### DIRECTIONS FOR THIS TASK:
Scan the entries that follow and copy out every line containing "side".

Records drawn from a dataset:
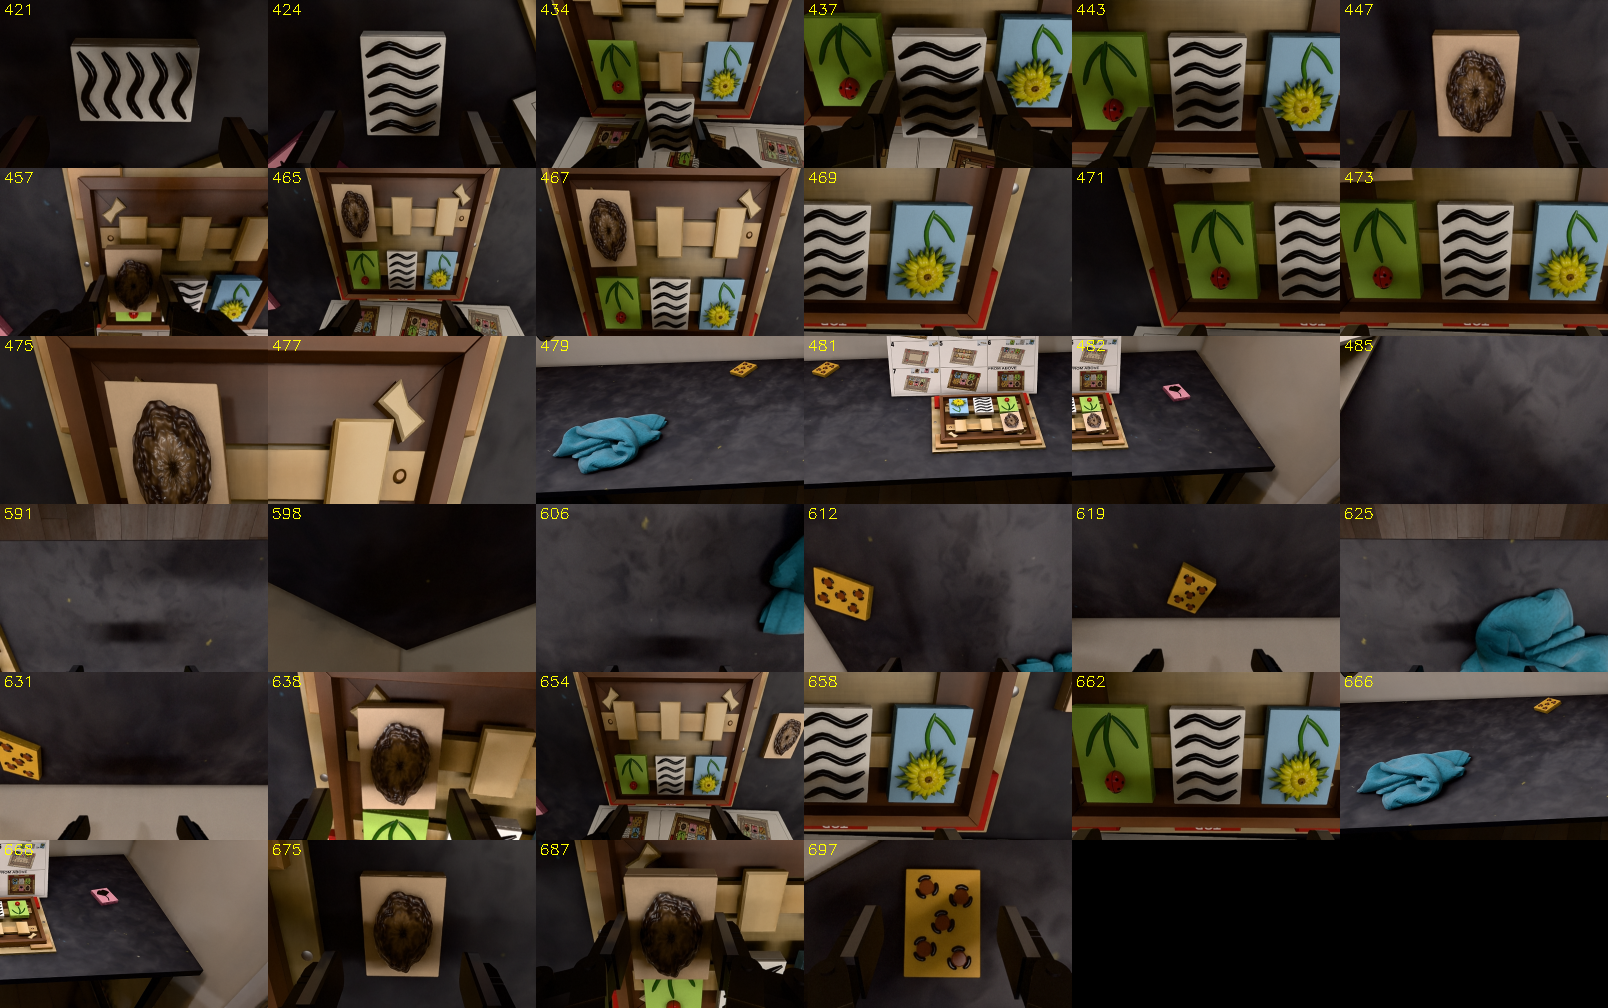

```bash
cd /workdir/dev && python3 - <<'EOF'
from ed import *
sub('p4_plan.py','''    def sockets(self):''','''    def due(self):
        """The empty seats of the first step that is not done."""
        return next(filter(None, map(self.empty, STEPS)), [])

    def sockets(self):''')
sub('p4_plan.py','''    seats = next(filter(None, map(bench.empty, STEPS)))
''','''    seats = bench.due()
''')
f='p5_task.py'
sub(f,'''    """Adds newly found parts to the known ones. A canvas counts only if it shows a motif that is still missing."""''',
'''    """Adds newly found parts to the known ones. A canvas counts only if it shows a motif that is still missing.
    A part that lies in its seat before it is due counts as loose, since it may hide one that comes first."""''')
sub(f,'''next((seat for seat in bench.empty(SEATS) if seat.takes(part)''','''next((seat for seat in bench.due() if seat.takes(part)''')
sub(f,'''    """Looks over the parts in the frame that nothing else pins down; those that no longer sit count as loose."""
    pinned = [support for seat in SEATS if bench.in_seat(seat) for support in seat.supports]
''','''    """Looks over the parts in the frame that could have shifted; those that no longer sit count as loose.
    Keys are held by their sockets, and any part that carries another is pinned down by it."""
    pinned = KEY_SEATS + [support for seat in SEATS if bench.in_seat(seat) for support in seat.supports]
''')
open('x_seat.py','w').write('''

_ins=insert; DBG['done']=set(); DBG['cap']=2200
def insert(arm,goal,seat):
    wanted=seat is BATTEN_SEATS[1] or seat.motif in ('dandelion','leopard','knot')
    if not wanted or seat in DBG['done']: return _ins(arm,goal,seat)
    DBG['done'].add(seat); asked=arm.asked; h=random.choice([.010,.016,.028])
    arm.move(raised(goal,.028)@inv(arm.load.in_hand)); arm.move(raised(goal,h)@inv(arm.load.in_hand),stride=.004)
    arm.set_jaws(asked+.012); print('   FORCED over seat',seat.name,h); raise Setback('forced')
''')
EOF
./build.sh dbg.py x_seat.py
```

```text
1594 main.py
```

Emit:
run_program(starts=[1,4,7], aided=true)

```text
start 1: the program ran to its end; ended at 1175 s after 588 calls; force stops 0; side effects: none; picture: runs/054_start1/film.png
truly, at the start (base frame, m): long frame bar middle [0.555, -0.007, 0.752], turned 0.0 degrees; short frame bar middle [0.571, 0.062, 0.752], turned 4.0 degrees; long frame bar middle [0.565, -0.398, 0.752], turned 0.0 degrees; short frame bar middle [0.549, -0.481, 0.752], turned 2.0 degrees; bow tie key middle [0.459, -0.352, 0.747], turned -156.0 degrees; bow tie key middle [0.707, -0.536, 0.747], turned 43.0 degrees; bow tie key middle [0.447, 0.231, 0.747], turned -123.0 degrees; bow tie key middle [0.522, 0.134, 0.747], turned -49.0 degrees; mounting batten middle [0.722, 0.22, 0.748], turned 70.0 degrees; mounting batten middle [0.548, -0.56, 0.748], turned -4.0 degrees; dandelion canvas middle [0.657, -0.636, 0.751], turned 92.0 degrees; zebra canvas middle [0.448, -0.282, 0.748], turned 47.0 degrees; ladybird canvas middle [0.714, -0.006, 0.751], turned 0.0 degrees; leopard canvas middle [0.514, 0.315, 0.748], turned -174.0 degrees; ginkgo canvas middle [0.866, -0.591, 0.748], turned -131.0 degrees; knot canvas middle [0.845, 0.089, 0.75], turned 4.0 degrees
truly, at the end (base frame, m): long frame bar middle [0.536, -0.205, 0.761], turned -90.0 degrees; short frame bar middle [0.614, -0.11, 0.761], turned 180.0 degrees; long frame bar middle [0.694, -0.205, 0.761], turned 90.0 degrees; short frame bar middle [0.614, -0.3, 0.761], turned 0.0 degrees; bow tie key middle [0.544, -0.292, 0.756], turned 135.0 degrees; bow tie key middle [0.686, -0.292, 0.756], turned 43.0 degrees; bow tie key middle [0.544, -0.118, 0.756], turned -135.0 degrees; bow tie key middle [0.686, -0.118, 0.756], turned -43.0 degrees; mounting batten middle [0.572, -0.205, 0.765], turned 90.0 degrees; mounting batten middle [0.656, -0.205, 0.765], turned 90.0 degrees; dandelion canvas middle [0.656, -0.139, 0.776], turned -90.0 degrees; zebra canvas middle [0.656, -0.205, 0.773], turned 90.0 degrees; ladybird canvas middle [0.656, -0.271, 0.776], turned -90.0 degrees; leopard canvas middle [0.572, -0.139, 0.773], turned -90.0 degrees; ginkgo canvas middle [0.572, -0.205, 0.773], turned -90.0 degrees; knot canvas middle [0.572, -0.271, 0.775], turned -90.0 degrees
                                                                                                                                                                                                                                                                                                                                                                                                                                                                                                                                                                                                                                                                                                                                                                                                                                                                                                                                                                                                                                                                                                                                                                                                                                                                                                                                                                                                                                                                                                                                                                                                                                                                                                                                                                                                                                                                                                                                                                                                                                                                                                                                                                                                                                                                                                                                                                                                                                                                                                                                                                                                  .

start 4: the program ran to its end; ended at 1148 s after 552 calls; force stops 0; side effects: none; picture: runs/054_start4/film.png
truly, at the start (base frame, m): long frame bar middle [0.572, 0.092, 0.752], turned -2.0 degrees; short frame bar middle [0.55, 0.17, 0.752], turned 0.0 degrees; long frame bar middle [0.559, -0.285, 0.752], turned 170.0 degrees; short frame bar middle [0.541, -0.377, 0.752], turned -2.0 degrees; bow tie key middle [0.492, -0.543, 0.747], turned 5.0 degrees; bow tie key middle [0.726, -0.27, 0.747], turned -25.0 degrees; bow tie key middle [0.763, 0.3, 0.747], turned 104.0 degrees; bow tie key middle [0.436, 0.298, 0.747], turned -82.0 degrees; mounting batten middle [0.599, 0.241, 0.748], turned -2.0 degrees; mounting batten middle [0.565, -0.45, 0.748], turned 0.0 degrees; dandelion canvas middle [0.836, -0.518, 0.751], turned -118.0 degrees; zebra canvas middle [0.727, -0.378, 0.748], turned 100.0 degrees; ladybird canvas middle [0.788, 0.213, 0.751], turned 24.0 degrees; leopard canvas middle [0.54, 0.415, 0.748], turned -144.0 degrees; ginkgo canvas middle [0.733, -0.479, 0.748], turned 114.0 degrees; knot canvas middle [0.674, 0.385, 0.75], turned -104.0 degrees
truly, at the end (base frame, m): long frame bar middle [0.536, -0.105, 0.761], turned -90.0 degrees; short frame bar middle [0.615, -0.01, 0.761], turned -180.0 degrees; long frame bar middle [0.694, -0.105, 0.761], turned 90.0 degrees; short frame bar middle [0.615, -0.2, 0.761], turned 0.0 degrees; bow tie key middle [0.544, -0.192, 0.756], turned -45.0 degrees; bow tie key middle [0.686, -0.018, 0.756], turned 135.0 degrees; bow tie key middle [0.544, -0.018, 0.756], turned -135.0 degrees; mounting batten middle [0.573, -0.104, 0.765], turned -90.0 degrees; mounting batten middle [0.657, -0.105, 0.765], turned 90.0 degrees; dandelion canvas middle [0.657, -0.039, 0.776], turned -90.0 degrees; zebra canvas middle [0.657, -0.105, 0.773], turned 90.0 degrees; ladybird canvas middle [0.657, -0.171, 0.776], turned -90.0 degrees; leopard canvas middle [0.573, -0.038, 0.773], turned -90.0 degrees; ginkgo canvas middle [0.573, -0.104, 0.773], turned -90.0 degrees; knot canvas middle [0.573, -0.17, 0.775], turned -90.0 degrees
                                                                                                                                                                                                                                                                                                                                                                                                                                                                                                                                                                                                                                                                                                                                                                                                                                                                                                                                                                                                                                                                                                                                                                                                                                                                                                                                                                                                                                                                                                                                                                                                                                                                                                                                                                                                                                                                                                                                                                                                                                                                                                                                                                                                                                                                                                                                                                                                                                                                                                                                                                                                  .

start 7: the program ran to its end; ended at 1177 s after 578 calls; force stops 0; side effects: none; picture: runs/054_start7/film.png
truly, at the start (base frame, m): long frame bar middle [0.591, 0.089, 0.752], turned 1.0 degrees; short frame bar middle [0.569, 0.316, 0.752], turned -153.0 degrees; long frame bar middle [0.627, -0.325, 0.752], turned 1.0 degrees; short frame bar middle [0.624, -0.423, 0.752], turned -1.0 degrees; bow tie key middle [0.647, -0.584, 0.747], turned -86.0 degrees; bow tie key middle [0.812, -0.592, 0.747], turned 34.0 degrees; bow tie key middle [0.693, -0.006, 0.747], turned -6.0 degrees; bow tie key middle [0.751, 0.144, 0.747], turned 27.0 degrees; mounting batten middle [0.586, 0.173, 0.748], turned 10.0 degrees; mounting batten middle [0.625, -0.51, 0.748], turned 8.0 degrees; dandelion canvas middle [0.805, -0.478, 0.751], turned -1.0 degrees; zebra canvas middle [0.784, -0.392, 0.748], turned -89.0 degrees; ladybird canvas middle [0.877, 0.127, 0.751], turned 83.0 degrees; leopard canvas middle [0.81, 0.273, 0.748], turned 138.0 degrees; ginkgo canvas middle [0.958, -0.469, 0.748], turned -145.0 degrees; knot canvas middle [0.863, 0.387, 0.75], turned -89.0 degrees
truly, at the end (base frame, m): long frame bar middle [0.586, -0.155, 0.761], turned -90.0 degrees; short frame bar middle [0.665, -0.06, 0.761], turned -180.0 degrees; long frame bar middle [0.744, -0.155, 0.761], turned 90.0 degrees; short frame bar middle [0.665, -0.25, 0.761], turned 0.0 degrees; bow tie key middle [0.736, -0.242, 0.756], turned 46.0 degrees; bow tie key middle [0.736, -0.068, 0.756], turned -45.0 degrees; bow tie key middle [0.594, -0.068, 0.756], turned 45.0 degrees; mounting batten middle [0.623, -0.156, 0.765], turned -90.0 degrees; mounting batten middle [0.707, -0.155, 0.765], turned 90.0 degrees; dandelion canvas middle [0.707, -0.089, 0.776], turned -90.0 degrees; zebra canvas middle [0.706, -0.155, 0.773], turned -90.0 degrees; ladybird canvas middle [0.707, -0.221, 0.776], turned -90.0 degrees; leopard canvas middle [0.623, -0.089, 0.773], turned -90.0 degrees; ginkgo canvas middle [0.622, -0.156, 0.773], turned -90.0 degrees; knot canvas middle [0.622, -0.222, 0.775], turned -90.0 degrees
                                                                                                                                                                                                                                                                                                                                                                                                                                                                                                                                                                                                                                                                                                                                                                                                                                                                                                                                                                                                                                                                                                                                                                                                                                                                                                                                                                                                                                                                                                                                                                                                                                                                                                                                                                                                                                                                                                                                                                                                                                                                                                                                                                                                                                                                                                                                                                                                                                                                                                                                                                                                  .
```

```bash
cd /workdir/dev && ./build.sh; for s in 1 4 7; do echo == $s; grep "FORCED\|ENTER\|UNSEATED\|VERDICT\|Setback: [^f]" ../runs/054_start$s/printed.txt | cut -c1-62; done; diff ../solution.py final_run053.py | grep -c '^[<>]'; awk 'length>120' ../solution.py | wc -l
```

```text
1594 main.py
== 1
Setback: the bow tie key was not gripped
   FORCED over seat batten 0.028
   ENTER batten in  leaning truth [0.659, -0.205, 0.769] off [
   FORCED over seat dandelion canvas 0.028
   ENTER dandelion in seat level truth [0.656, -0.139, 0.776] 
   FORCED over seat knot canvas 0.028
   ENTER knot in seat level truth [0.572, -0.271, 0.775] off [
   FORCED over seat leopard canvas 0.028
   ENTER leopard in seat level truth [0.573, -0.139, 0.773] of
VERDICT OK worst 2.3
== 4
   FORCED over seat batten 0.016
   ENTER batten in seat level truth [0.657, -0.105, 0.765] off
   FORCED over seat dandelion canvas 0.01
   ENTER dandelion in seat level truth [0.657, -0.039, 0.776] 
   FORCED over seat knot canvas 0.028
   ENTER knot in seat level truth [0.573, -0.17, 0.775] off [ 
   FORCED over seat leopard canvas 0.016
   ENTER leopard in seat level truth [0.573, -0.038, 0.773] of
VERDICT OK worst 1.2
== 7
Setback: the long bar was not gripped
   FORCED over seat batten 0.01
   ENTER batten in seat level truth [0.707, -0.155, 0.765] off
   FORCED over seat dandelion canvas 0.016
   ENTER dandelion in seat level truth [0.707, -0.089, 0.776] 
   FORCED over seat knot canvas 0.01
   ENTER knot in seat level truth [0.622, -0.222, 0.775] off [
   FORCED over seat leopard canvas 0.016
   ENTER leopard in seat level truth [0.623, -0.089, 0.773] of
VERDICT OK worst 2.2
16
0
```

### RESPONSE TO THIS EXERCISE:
start 1: the program ran to its end; ended at 1175 s after 588 calls; force stops 0; side effects: none; picture: runs/054_start1/film.png
start 4: the program ran to its end; ended at 1148 s after 552 calls; force stops 0; side effects: none; picture: runs/054_start4/film.png
start 7: the program ran to its end; ended at 1177 s after 578 calls; force stops 0; side effects: none; picture: runs/054_start7/film.png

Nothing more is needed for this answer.